E' quindi ricevibile il ricorso per annullamento proposto dal parlamentare interessato avverso detto atto di applicazione.
2. La nozione di "fine mandato" figurante nella regolamentazione relativa all' indennità transitoria di fine mandato a favore dei deputati del Parlamento europeo deve, alla luce delle varie versioni linguistiche della regolamentazione, del suo contesto e del suo obiettivo, essere interpretata nel senso che essa riveste un' accezione neutra e riguarda tutti i casi di cessazione del mandato.
Poiché si tratta di un atto che comporta implicazioni finanziarie, il Parlamento non può, in quanto autore dell' atto stesso e mediante un' interpretazione successiva che voglia definirsi autentica, restringerne la portata a danno dei potenziali beneficiari, senza contravvenire al principio della certezza del diritto.
Parti
Nella causa C-314/91,
Beate Weber, rappresentata dall' avv. Wolfgang Heinz, del foro di Heidelberg, con domicilio eletto in Lussemburgo presso l' avv.
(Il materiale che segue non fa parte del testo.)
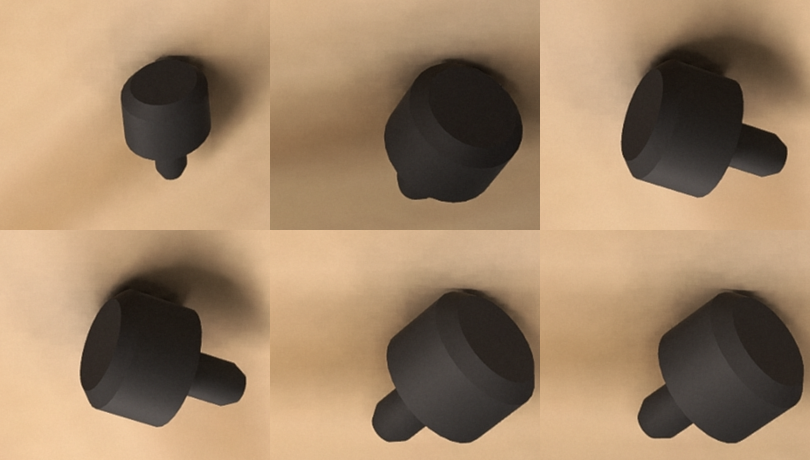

Aloyse May, 31, Grand-rue,
ricorrente,
contro
Parlamento europeo, rappresentato dal signor Jorge Campinos, giureconsulto, assistito dal signor Johann Schoo, membro del servizio giuridico, in qualità di agenti, con domicilio eletto presso il segretariato generale del Parlamento europeo, Kirchberg,
convenuto,
avente ad oggetto la domanda diretta all' annullamento della decisione 2 ottobre 1991 con cui il Parlamento europeo ha negato alla signora Beate Weber l' assegnazione di un' indennità transitoria di fine mandato,
LA CORTE,
composta dai signori O. Due, presidente, C.N. Kakouris, M. Zuleeg e J.L. Murray, presidenti di sezione, G.F. Mancini, F.A. Schockweiler, J.C. Moitinho de Almeida, M. Diez de Velasco e P.J.G. Kapteyn, giudici,
avvocato generale: W. Van Gerven
cancelliere: H.A. Ruehl, amministratore principale
vista la relazione d' udienza,
sentite le difese orali svolte dalle parti all' udienza del 1 dicembre 1992,
sentite le conclusioni dell' avvocato generale, presentate all' udienza del 13 gennaio 1993,
ha pronunciato la seguente
Sentenza
Motivazione della sentenza
1 Con atto introduttivo depositato nella cancelleria della Corte il 5 dicembre 1991, la signora Beate Weber, ex deputato presso il Parlamento europeo (in prosieguo: il "Parlamento"), ha proposto, ai sensi dell' art. 173, secondo comma, del Trattato CEE, un ricorso diretto all' annullamento della decisione 2 ottobre 1991 con cui il Parlamento ha negato alla ricorrente l' assegnazione di un' indennità transitoria di fine mandato e alla condanna del Parlamento a versare alla ricorrente stessa un' indennità transitoria per il periodo di undici anni durante il quale essa era stata membro del Parlamento.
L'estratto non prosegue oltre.